After Coolidge was Hoover. Many blame Hoover for the Depression but that's a bit ridiculous seeing as how the market crashed only a few months after he took office. You hadn't done anything yet. The Crash of 1929 was from Coolidge and Harding. It was a bubble bursting. What Hoover did do however was not react fast enough and the reaction he took was the wrong one to take. He jacked up taxes for EVERYONE and reigned in spending. The result worsened the economy and made what would have been a really bad recession into the Great Depression.

Then came FDR. The economy in 1932 when FDR got elected was almost the worst in history. I say almost because by the time FDR actually took office in 1933 it had gotten worse. Under FDR however the economy steadily improved. Unemployment went from more than a quarter of the people to single digits inside of 8 years. By the time WWII came, unemployment was UNDER 2%! That was FDR. One extremely important piece of legislation which helped here was the Glass Steagall Act which made it against the law for investment banks to also have deposit bank business.

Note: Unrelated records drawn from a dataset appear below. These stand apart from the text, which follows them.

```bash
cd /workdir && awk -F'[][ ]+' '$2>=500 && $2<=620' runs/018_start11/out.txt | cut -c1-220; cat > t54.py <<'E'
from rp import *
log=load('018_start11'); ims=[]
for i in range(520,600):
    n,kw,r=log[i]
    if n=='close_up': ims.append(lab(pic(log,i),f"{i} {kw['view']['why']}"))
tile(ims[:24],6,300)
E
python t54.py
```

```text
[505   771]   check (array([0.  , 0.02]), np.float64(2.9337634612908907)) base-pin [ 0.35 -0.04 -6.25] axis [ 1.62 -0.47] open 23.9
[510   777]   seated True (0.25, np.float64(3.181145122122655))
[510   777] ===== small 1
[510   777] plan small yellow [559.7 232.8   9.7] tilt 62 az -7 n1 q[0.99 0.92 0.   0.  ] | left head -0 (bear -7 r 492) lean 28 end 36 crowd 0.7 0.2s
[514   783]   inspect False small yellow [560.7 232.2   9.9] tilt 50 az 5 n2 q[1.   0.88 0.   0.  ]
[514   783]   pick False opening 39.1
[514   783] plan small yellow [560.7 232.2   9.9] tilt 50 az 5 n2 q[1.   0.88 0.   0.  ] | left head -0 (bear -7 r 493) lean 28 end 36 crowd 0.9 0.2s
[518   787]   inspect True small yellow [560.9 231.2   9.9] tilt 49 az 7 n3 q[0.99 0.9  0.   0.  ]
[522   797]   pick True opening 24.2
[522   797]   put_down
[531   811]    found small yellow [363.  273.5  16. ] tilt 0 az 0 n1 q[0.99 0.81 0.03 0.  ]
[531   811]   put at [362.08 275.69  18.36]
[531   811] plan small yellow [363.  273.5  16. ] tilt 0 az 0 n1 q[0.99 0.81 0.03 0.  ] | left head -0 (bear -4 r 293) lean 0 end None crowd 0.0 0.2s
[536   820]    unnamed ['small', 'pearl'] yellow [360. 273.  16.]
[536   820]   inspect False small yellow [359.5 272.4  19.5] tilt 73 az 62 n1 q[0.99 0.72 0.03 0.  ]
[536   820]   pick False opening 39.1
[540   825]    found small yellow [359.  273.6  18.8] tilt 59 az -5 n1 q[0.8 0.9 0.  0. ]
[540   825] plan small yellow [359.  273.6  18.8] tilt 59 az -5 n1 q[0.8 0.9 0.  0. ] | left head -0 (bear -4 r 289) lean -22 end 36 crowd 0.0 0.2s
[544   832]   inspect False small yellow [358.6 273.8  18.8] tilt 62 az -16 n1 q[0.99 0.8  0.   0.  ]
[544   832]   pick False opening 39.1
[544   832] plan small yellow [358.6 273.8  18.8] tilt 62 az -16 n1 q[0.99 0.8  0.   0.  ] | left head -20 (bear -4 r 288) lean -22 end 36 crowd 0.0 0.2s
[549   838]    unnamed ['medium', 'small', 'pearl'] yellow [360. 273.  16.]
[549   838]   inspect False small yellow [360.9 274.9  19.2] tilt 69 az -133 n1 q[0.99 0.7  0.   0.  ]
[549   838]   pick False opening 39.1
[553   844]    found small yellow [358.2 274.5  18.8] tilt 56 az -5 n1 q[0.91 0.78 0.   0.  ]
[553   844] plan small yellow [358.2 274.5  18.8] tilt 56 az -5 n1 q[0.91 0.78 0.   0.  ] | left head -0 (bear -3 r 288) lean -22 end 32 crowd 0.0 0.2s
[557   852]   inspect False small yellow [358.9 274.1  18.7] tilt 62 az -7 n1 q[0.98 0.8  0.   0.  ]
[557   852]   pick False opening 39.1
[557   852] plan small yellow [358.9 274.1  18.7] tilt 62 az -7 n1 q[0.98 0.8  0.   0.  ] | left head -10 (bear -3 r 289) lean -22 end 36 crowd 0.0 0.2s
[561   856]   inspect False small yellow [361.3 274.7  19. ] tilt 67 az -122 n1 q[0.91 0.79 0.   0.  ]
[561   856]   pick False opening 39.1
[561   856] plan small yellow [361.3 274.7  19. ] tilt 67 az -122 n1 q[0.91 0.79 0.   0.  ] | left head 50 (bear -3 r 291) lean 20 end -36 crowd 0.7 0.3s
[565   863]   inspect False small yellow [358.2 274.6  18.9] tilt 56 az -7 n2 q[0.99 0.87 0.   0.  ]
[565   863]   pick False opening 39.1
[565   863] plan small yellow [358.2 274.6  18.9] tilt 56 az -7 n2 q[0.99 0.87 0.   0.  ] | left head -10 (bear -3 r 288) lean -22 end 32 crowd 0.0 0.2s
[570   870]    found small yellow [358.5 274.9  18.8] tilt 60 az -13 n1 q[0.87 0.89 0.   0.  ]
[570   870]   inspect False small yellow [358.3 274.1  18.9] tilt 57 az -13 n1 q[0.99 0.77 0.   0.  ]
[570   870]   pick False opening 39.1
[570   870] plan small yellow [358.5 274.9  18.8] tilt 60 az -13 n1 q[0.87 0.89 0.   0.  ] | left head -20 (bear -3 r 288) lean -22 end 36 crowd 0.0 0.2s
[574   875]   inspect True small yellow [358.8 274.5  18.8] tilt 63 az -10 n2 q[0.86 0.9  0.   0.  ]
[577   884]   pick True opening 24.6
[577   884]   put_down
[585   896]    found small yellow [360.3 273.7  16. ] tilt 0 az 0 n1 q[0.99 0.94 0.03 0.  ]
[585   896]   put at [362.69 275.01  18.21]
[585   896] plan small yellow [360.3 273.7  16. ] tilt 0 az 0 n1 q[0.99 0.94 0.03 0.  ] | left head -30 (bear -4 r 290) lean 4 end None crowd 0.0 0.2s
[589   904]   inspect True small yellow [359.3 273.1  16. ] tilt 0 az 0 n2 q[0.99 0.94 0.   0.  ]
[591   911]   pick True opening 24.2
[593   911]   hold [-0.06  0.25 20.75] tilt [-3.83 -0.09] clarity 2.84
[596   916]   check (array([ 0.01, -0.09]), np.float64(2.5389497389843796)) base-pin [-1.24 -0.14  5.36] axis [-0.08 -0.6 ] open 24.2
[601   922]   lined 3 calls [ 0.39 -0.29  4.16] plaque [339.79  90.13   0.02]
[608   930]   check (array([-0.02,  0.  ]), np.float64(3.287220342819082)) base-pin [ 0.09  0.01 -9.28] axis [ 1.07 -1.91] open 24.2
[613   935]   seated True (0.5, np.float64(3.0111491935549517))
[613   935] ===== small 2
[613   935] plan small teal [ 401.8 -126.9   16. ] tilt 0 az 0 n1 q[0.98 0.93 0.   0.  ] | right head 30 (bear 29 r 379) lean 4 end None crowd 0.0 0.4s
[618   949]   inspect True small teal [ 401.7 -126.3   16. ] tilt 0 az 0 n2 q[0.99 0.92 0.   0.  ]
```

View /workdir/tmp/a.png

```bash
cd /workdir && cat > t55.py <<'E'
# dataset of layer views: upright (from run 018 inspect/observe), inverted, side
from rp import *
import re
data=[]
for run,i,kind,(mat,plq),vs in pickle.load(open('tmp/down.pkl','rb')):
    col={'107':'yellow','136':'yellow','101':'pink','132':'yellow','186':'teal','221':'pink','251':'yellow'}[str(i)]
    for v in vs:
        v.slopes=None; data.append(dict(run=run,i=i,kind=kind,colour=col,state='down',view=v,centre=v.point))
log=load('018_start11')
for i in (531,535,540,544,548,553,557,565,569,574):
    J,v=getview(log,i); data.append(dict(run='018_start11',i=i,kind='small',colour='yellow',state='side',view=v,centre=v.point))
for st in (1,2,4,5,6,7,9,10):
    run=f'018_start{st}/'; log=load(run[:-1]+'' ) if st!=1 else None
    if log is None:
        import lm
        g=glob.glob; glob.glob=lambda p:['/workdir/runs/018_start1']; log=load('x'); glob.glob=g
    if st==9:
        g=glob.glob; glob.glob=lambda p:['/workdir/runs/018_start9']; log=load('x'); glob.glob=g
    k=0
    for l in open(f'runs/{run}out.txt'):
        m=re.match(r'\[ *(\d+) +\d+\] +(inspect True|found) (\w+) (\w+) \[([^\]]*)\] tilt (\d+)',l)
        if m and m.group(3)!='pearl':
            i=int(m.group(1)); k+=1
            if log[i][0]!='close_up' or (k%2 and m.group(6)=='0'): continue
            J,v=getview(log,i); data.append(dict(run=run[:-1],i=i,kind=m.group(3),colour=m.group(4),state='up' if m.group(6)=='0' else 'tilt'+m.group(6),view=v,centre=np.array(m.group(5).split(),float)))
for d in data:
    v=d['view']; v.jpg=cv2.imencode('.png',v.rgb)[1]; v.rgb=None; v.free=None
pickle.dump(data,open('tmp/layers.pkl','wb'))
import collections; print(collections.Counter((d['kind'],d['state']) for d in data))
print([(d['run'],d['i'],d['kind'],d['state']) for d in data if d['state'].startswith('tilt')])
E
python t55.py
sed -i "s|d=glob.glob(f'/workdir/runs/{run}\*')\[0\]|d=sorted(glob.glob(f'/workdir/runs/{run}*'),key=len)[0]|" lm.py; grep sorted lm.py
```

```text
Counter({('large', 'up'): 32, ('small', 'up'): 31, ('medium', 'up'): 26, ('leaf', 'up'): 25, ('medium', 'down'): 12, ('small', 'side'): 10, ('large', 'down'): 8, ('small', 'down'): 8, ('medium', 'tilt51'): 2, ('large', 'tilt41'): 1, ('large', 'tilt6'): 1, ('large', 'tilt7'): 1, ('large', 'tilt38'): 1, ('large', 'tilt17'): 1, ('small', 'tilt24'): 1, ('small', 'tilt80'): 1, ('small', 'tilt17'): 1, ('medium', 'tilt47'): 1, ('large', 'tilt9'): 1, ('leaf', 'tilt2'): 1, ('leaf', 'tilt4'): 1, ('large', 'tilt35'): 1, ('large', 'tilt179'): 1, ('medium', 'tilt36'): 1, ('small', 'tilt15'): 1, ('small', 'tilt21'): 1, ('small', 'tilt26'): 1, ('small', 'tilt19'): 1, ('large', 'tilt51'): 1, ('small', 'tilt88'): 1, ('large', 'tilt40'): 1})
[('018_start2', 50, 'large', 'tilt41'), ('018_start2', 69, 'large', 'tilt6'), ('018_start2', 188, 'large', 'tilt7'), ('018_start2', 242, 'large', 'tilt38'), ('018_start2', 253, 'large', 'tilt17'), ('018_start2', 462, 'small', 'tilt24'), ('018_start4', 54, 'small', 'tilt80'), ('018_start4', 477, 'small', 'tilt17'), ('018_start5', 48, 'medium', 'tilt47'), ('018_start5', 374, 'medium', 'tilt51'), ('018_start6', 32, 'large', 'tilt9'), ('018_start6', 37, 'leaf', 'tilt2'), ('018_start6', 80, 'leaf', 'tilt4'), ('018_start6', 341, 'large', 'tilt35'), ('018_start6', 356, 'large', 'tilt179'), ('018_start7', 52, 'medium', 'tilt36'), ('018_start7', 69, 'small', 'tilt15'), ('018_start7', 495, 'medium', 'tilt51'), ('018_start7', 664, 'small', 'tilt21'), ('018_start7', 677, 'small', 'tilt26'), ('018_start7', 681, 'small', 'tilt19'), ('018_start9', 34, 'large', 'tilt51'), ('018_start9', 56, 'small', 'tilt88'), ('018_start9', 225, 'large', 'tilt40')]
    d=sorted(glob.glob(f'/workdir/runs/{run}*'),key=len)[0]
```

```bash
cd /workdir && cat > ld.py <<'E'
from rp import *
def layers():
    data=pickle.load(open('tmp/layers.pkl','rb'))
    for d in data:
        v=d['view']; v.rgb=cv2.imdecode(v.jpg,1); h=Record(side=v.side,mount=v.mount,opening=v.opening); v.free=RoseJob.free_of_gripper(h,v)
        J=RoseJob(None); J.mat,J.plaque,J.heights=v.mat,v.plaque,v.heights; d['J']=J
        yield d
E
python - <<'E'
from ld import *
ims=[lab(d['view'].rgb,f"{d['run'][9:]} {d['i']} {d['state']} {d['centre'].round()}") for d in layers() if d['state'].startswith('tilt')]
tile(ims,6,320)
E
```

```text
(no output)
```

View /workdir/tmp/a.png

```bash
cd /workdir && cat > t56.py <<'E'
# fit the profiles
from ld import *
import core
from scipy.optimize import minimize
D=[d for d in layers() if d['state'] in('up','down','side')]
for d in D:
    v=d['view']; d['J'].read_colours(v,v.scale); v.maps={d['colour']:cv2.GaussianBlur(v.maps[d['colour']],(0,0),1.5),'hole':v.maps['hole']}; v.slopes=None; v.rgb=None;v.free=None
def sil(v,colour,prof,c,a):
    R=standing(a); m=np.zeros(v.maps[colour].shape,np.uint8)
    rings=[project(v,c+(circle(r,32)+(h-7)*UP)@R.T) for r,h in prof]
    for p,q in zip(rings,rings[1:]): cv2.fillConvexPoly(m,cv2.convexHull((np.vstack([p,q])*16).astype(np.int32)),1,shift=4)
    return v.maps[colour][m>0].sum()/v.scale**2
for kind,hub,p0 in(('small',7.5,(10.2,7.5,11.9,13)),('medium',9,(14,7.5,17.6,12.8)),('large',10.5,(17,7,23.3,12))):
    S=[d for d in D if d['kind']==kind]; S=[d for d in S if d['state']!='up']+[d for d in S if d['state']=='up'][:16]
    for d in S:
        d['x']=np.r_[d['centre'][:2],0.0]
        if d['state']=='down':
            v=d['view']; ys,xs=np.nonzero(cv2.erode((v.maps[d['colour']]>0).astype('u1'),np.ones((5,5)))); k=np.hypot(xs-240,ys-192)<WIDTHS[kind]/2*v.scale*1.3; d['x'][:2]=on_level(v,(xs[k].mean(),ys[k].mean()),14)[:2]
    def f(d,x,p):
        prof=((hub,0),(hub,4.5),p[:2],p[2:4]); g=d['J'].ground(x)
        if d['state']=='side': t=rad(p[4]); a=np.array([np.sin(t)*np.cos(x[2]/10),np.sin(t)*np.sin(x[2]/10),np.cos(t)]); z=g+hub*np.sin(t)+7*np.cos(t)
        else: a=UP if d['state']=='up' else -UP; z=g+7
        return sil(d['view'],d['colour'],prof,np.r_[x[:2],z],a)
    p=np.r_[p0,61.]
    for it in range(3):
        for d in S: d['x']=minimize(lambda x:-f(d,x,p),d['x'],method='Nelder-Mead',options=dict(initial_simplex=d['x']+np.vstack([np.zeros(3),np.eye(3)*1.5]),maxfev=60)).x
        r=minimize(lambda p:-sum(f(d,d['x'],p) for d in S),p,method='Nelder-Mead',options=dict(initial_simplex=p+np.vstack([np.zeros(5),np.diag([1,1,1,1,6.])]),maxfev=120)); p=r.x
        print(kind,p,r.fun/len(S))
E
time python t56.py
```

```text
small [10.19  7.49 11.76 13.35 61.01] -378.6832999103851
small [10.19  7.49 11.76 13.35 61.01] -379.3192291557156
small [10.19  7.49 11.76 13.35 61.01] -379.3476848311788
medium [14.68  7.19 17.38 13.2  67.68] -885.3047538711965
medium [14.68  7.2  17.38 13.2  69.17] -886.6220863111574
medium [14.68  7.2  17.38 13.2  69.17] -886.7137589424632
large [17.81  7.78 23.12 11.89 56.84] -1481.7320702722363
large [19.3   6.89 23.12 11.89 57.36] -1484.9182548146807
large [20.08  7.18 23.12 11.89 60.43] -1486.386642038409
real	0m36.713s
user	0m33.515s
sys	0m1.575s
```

It also established the FDIC. It is important to note because up until Glass Steagall, the US had a major Depression and Banking collapse once every 20 years starting in 1837. 1837, 1857, 1873, 1893, 1907, and 1929.

After the war Truman took over and the Marshall Plan under Truman gave US businesses huge footholds in Europe and gave the US major economic influence there. Most of FDR's economic laws stayed in tact. The US economy improved.

Eisenhower loosened some economic restrictions while tightening others. Wealth distribution under Eisenhower was almost linear. Not flat! Linear.

Then came Kennedy and LBJ, under which more liberal policies were ushered in. It also saw an extreme heightening of the Cold War and the start of Vietnam. Extreme civil unrest, riots, protests, etc. rocked the country creating civil instability, which had some negative economic impact.

Under Nixon, economic restrictions were lifted, spending was increased, and a more conservative tax approach was taken. The result was the start of what was called "stagflation". Economic stagnation coupled with inflation (decreased value of the dollar). Ford continued Nixon's lagacy. Carter came in and made things even worse.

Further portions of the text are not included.